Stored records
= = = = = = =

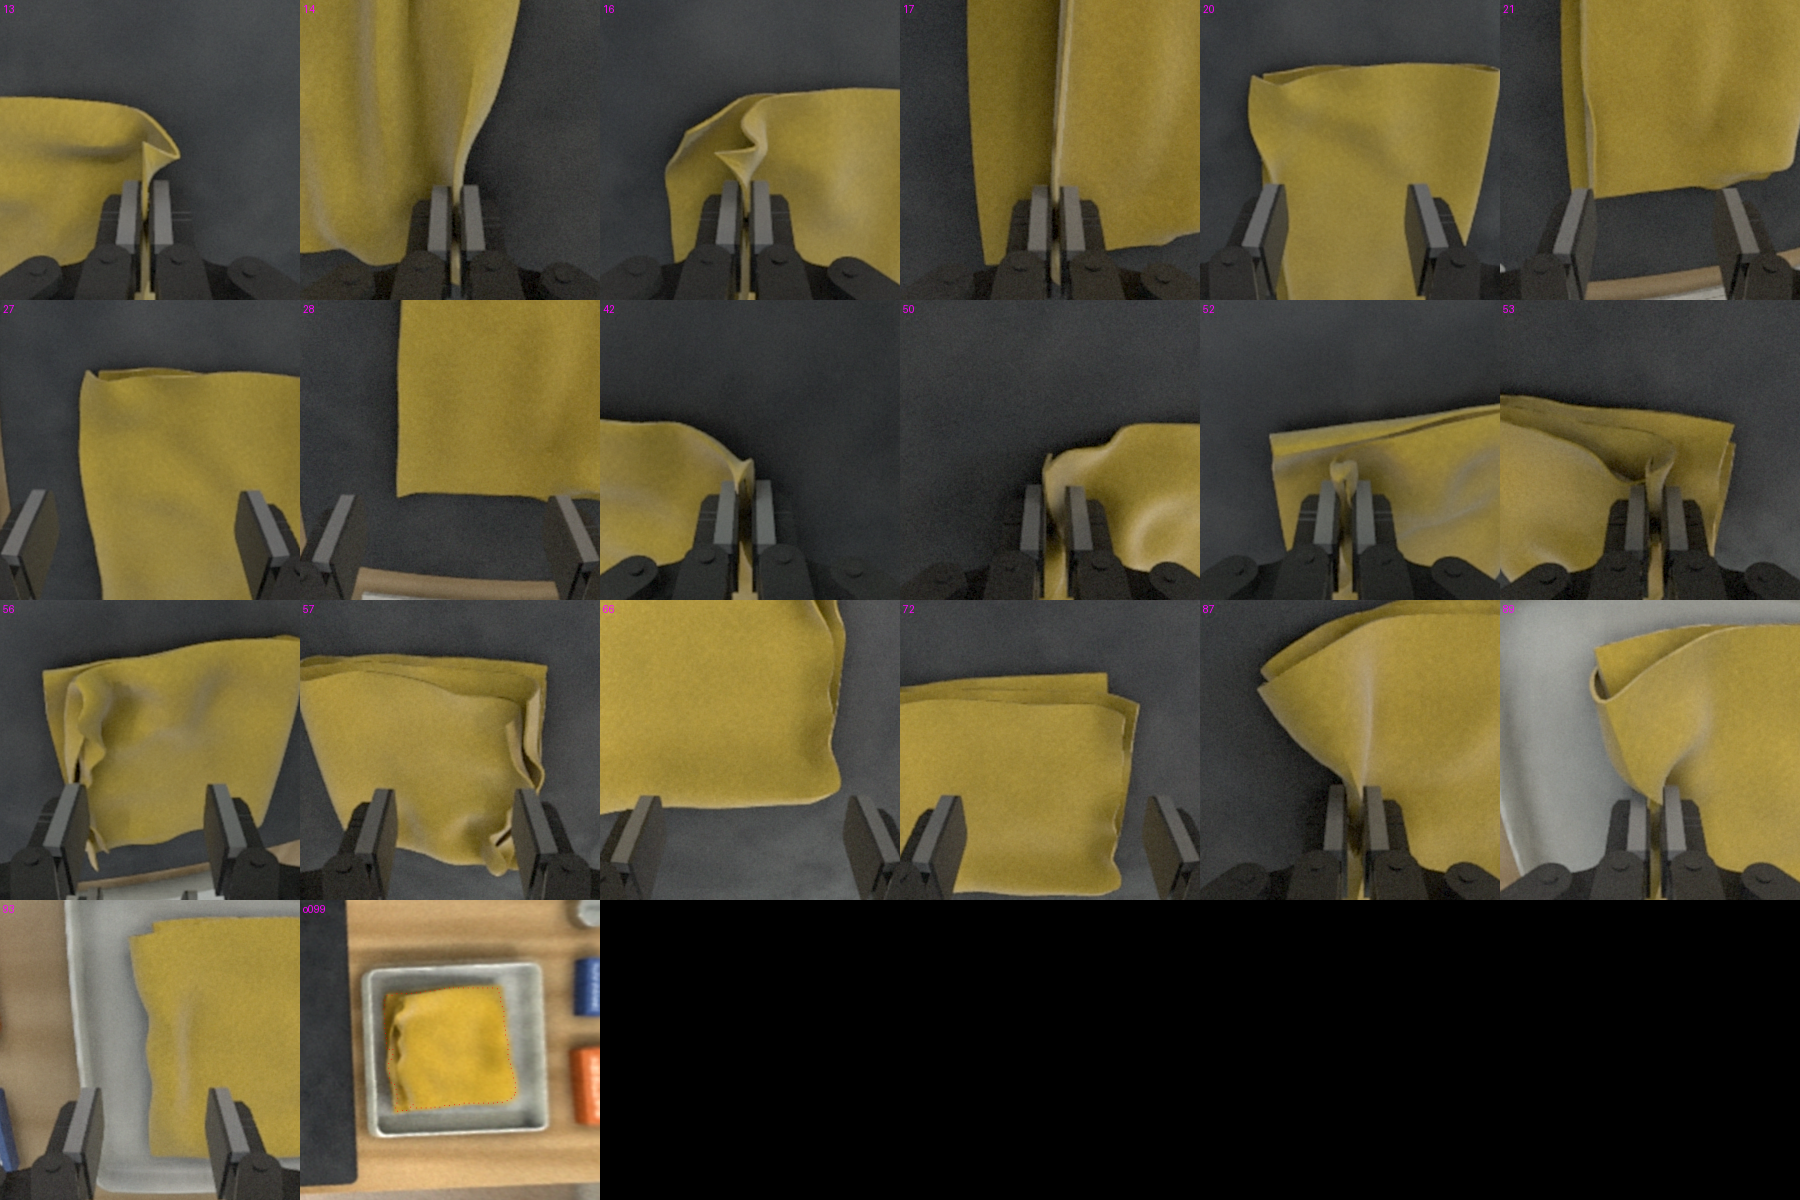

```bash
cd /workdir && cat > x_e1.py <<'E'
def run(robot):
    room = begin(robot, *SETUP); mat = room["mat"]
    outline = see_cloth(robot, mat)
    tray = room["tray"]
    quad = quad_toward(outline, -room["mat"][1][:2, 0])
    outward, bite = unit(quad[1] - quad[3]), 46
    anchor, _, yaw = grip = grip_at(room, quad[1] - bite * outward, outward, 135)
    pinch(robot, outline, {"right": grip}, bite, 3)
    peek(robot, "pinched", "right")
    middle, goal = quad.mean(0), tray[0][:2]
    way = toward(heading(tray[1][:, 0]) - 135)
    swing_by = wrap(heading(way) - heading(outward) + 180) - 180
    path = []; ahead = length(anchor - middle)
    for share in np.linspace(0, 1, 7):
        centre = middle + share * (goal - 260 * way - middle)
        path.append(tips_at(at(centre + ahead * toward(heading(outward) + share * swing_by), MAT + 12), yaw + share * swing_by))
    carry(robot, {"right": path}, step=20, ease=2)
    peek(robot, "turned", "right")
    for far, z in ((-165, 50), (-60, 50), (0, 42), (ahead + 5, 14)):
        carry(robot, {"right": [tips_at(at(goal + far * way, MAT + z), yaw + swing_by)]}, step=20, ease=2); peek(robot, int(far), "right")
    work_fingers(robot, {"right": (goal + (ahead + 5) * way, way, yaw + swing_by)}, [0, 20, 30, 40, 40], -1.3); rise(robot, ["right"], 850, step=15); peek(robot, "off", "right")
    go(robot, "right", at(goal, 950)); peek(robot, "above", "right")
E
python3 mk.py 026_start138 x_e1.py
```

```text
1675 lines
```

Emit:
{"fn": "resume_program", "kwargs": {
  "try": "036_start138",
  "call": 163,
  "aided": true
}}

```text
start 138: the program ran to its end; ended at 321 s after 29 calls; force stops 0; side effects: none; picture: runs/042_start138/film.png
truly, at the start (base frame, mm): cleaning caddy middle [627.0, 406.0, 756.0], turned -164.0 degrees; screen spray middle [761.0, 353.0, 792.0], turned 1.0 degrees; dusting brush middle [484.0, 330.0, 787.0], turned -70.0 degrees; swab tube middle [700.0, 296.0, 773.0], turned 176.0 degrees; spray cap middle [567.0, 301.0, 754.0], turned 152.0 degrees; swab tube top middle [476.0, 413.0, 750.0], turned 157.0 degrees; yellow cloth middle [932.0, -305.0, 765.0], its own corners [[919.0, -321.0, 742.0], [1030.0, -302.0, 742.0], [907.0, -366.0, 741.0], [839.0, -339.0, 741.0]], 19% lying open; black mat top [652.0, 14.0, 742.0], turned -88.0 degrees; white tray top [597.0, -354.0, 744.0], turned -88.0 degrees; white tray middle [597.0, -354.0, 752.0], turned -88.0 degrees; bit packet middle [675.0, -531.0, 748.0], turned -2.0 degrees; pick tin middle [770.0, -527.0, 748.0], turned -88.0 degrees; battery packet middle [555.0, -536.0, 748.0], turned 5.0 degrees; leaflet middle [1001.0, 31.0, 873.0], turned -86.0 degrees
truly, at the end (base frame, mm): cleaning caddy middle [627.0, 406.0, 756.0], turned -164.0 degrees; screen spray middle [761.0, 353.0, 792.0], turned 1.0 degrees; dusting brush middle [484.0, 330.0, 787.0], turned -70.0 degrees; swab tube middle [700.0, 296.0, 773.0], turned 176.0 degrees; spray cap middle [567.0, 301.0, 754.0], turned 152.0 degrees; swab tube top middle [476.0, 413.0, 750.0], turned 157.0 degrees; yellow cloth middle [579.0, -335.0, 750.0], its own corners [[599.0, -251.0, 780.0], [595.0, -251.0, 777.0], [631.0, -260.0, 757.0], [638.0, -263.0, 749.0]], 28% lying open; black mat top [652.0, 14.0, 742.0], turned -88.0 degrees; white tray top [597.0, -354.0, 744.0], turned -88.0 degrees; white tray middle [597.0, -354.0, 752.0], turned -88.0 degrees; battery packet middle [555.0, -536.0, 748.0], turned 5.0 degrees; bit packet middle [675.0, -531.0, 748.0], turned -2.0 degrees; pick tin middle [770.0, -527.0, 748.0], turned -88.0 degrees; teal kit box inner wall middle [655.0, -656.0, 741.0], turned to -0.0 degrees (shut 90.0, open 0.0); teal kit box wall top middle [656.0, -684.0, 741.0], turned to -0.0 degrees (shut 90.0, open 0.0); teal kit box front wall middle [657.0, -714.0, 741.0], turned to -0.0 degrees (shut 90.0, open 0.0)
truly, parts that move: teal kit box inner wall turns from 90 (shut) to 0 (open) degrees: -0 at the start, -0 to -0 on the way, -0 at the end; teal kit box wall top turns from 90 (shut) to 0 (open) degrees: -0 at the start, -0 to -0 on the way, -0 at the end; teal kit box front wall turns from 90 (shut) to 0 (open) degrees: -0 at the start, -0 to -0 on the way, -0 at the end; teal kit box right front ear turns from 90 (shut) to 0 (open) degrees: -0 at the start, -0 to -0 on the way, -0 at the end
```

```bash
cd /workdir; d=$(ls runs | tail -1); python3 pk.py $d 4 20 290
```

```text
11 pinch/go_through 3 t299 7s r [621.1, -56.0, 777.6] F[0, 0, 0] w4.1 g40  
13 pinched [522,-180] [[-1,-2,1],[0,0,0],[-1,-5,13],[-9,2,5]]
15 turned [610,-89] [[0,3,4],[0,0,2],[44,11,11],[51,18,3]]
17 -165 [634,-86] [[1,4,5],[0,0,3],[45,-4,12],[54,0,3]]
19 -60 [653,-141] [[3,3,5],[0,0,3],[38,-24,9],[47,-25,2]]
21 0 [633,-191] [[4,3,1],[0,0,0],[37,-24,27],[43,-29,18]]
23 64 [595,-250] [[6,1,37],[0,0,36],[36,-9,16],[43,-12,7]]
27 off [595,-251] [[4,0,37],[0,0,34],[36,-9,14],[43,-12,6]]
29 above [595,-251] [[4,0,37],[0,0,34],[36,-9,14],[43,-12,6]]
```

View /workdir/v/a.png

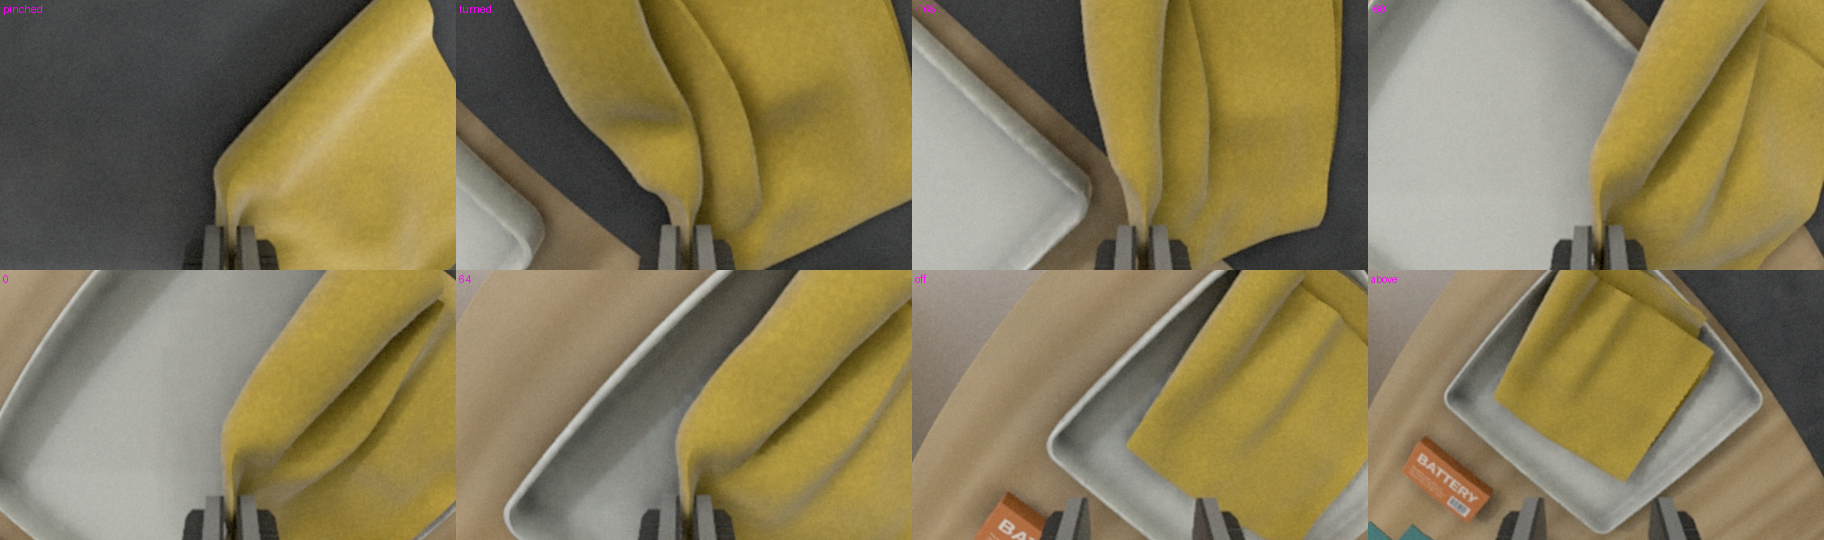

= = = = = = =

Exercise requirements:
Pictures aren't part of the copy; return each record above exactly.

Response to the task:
```bash
cd /workdir && cat > x_e1.py <<'E'
def run(robot):
    room = begin(robot, *SETUP); mat = room["mat"]
    outline = see_cloth(robot, mat)
    tray = room["tray"]
    quad = quad_toward(outline, -room["mat"][1][:2, 0])
    outward, bite = unit(quad[1] - quad[3]), 46
    anchor, _, yaw = grip = grip_at(room, quad[1] - bite * outward, outward, 135)
    pinch(robot, outline, {"right": grip}, bite, 3)
    peek(robot, "pinched", "right")
    middle, goal = quad.mean(0), tray[0][:2]
    way = toward(heading(tray[1][:, 0]) - 135)
    swing_by = wrap(heading(way) - heading(outward) + 180) - 180
    path = []; ahead = length(anchor - middle)
    for share in np.linspace(0, 1, 7):
        centre = middle + share * (goal - 260 * way - middle)
        path.append(tips_at(at(centre + ahead * toward(heading(outward) + share * swing_by), MAT + 12), yaw + share * swing_by))
    carry(robot, {"right": path}, step=20, ease=2)
    peek(robot, "turned", "right")
    for far, z in ((-165, 50), (-60, 50), (0, 42), (ahead + 5, 14)):
        carry(robot, {"right": [tips_at(at(goal + far * way, MAT + z), yaw + swing_by)]}, step=20, ease=2); peek(robot, int(far), "right")
    work_fingers(robot, {"right": (goal + (ahead + 5) * way, way, yaw + swing_by)}, [0, 20, 30, 40, 40], -1.3); rise(robot, ["right"], 850, step=15); peek(robot, "off", "right")
    go(robot, "right", at(goal, 950)); peek(robot, "above", "right")
E
python3 mk.py 026_start138 x_e1.py
```

```text
1675 lines
```

Emit:
{"fn": "resume_program", "kwargs": {
  "try": "036_start138",
  "call": 163,
  "aided": true
}}

```text
start 138: the program ran to its end; ended at 321 s after 29 calls; force stops 0; side effects: none; picture: runs/042_start138/film.png
truly, at the start (base frame, mm): cleaning caddy middle [627.0, 406.0, 756.0], turned -164.0 degrees; screen spray middle [761.0, 353.0, 792.0], turned 1.0 degrees; dusting brush middle [484.0, 330.0, 787.0], turned -70.0 degrees; swab tube middle [700.0, 296.0, 773.0], turned 176.0 degrees; spray cap middle [567.0, 301.0, 754.0], turned 152.0 degrees; swab tube top middle [476.0, 413.0, 750.0], turned 157.0 degrees; yellow cloth middle [932.0, -305.0, 765.0], its own corners [[919.0, -321.0, 742.0], [1030.0, -302.0, 742.0], [907.0, -366.0, 741.0], [839.0, -339.0, 741.0]], 19% lying open; black mat top [652.0, 14.0, 742.0], turned -88.0 degrees; white tray top [597.0, -354.0, 744.0], turned -88.0 degrees; white tray middle [597.0, -354.0, 752.0], turned -88.0 degrees; bit packet middle [675.0, -531.0, 748.0], turned -2.0 degrees; pick tin middle [770.0, -527.0, 748.0], turned -88.0 degrees; battery packet middle [555.0, -536.0, 748.0], turned 5.0 degrees; leaflet middle [1001.0, 31.0, 873.0], turned -86.0 degrees
truly, at the end (base frame, mm): cleaning caddy middle [627.0, 406.0, 756.0], turned -164.0 degrees; screen spray middle [761.0, 353.0, 792.0], turned 1.0 degrees; dusting brush middle [484.0, 330.0, 787.0], turned -70.0 degrees; swab tube middle [700.0, 296.0, 773.0], turned 176.0 degrees; spray cap middle [567.0, 301.0, 754.0], turned 152.0 degrees; swab tube top middle [476.0, 413.0, 750.0], turned 157.0 degrees; yellow cloth middle [579.0, -335.0, 750.0], its own corners [[599.0, -251.0, 780.0], [595.0, -251.0, 777.0], [631.0, -260.0, 757.0], [638.0, -263.0, 749.0]], 28% lying open; black mat top [652.0, 14.0, 742.0], turned -88.0 degrees; white tray top [597.0, -354.0, 744.0], turned -88.0 degrees; white tray middle [597.0, -354.0, 752.0], turned -88.0 degrees; battery packet middle [555.0, -536.0, 748.0], turned 5.0 degrees; bit packet middle [675.0, -531.0, 748.0], turned -2.0 degrees; pick tin middle [770.0, -527.0, 748.0], turned -88.0 degrees; teal kit box inner wall middle [655.0, -656.0, 741.0], turned to -0.0 degrees (shut 90.0, open 0.0); teal kit box wall top middle [656.0, -684.0, 741.0], turned to -0.0 degrees (shut 90.0, open 0.0); teal kit box front wall middle [657.0, -714.0, 741.0], turned to -0.0 degrees (shut 90.0, open 0.0)
truly, parts that move: teal kit box inner wall turns from 90 (shut) to 0 (open) degrees: -0 at the start, -0 to -0 on the way, -0 at the end; teal kit box wall top turns from 90 (shut) to 0 (open) degrees: -0 at the start, -0 to -0 on the way, -0 at the end; teal kit box front wall turns from 90 (shut) to 0 (open) degrees: -0 at the start, -0 to -0 on the way, -0 at the end; teal kit box right front ear turns from 90 (shut) to 0 (open) degrees: -0 at the start, -0 to -0 on the way, -0 at the end
```

```bash
cd /workdir; d=$(ls runs | tail -1); python3 pk.py $d 4 20 290
```

```text
11 pinch/go_through 3 t299 7s r [621.1, -56.0, 777.6] F[0, 0, 0] w4.1 g40  
13 pinched [522,-180] [[-1,-2,1],[0,0,0],[-1,-5,13],[-9,2,5]]
15 turned [610,-89] [[0,3,4],[0,0,2],[44,11,11],[51,18,3]]
17 -165 [634,-86] [[1,4,5],[0,0,3],[45,-4,12],[54,0,3]]
19 -60 [653,-141] [[3,3,5],[0,0,3],[38,-24,9],[47,-25,2]]
21 0 [633,-191] [[4,3,1],[0,0,0],[37,-24,27],[43,-29,18]]
23 64 [595,-250] [[6,1,37],[0,0,36],[36,-9,16],[43,-12,7]]
27 off [595,-251] [[4,0,37],[0,0,34],[36,-9,14],[43,-12,6]]
29 above [595,-251] [[4,0,37],[0,0,34],[36,-9,14],[43,-12,6]]
```

View /workdir/v/a.png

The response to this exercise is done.